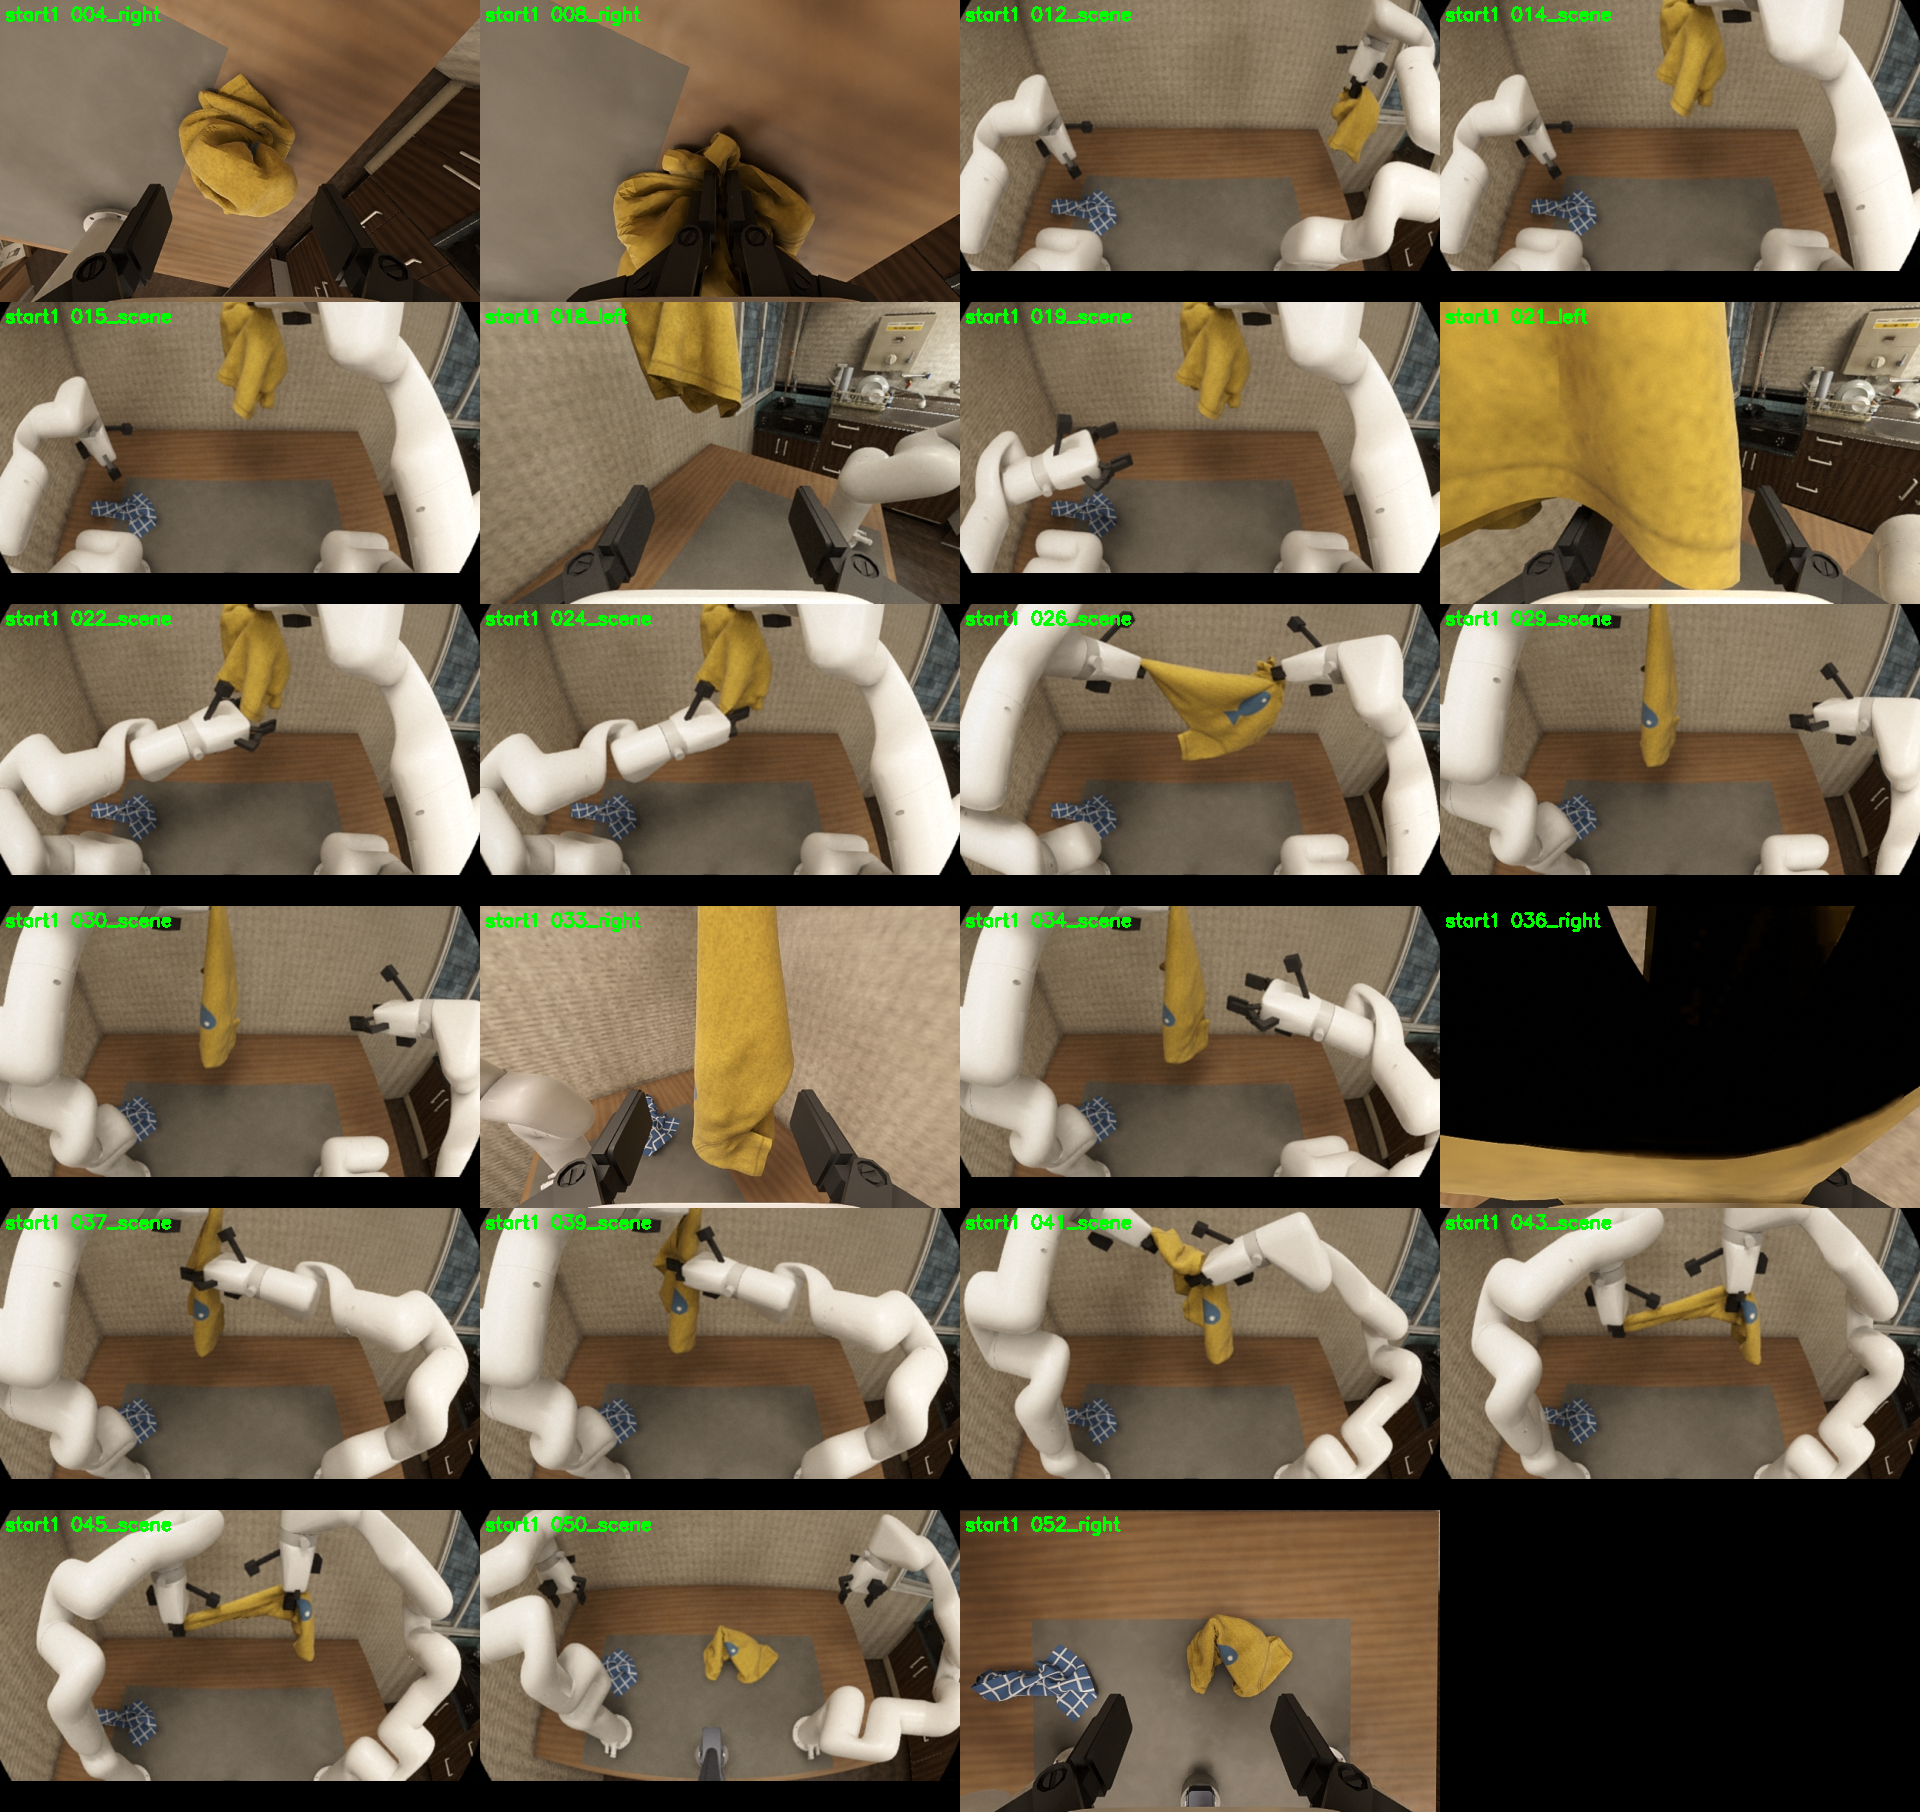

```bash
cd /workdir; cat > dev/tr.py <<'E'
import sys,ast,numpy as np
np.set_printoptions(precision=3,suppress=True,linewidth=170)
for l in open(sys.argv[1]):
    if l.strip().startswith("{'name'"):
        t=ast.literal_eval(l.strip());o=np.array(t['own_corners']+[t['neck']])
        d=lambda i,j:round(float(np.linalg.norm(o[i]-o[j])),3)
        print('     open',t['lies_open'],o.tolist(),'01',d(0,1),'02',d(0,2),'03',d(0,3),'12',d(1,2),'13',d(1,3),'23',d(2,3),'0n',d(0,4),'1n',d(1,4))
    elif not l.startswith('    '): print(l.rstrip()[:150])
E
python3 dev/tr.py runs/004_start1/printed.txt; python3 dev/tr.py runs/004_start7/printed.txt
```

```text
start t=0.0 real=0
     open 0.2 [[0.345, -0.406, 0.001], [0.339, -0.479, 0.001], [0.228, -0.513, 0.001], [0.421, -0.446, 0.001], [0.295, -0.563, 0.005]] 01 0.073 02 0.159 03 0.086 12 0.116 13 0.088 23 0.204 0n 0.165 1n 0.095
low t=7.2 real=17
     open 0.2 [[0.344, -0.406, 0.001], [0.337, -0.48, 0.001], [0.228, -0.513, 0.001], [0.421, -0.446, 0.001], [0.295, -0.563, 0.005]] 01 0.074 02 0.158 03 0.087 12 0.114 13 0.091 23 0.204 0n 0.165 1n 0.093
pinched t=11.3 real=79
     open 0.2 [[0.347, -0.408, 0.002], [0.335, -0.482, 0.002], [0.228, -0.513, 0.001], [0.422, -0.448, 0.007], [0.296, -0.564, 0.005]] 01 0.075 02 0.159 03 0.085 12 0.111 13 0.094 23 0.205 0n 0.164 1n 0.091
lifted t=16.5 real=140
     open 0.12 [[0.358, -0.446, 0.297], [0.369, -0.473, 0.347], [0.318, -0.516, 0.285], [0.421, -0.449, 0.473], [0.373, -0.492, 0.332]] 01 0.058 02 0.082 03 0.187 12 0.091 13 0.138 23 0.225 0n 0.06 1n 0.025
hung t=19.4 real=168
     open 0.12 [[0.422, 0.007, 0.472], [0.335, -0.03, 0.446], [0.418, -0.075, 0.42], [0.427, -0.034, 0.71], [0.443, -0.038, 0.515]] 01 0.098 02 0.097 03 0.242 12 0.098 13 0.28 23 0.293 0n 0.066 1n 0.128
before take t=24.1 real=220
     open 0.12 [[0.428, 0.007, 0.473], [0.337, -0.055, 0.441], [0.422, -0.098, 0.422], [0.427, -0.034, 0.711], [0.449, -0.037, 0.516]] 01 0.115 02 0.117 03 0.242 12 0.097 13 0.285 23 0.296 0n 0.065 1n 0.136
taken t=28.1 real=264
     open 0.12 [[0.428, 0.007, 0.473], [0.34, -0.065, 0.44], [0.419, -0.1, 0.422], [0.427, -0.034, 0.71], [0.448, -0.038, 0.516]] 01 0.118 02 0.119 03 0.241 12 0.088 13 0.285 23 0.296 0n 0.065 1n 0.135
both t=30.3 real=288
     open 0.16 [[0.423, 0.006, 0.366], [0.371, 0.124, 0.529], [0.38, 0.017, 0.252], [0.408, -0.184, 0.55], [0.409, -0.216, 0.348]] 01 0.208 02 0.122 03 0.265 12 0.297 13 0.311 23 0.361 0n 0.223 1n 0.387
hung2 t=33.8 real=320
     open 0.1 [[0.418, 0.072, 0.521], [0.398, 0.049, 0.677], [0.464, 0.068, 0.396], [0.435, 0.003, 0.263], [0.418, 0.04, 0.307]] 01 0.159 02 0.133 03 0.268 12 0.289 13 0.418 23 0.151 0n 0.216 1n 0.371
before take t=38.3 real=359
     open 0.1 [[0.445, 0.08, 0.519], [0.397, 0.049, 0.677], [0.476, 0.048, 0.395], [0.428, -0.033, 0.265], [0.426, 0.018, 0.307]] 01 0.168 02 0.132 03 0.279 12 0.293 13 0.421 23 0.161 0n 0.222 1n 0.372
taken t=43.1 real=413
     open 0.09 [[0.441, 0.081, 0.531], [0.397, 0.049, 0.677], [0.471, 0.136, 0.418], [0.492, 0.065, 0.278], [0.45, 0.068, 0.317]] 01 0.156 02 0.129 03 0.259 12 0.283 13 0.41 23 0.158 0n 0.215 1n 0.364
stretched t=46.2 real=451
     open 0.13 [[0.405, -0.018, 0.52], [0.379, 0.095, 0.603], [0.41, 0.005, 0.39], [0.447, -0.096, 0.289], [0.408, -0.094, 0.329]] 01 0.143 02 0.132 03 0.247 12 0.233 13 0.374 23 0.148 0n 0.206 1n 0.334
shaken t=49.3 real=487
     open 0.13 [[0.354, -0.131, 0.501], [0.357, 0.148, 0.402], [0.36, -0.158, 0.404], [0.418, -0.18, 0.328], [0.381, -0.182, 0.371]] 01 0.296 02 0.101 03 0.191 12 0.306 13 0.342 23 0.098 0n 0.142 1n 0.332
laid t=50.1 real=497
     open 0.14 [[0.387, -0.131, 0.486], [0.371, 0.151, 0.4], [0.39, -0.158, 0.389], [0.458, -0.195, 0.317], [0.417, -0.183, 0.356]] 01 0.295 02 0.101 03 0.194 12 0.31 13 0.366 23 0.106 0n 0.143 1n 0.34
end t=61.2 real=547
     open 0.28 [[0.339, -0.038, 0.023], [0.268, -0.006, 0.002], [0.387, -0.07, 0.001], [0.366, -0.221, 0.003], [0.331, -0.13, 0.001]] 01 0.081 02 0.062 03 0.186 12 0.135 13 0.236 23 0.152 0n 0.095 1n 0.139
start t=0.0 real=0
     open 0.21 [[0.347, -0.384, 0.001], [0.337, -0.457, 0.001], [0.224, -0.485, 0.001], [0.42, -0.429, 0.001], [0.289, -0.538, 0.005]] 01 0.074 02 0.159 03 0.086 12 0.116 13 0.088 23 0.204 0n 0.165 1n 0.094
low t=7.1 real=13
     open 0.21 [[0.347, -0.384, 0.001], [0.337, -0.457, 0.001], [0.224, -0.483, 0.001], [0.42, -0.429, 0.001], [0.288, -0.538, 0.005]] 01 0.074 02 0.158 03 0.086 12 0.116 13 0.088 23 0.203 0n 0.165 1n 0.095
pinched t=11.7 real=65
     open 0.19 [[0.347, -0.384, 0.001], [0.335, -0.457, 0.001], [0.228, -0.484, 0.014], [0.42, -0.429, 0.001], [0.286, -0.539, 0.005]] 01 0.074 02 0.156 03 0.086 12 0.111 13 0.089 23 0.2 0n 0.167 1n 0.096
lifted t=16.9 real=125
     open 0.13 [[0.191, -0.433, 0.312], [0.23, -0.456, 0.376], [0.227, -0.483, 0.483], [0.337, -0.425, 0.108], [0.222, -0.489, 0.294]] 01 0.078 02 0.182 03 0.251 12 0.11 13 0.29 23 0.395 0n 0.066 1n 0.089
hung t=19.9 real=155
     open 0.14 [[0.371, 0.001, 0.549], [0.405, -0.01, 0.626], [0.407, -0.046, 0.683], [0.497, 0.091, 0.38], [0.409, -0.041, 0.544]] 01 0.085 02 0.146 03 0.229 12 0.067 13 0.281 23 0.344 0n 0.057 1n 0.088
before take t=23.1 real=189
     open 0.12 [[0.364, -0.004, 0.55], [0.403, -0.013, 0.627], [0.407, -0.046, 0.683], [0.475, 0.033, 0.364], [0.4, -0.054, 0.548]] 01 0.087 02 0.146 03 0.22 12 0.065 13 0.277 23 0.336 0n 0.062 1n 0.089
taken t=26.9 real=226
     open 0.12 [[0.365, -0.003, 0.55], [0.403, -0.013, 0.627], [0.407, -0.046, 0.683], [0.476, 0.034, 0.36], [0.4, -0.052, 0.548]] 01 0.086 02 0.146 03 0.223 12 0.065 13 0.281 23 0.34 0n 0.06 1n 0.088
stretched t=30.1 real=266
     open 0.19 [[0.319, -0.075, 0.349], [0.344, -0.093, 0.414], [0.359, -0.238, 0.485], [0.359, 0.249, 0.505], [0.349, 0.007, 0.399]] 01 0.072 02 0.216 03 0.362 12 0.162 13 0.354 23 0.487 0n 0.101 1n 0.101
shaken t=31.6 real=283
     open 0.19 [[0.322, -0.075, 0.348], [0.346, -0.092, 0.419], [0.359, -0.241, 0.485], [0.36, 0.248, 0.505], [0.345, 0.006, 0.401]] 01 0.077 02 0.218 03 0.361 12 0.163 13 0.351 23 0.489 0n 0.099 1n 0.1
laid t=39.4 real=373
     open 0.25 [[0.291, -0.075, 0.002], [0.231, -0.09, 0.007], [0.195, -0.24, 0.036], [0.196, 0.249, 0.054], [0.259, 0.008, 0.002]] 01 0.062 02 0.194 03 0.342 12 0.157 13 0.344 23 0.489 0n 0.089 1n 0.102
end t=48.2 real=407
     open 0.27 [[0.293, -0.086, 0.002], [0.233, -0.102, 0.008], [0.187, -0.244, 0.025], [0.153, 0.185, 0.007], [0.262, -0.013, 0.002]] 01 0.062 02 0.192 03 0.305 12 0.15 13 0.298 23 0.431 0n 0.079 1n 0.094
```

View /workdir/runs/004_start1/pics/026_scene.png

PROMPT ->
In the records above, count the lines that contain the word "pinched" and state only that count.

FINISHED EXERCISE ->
2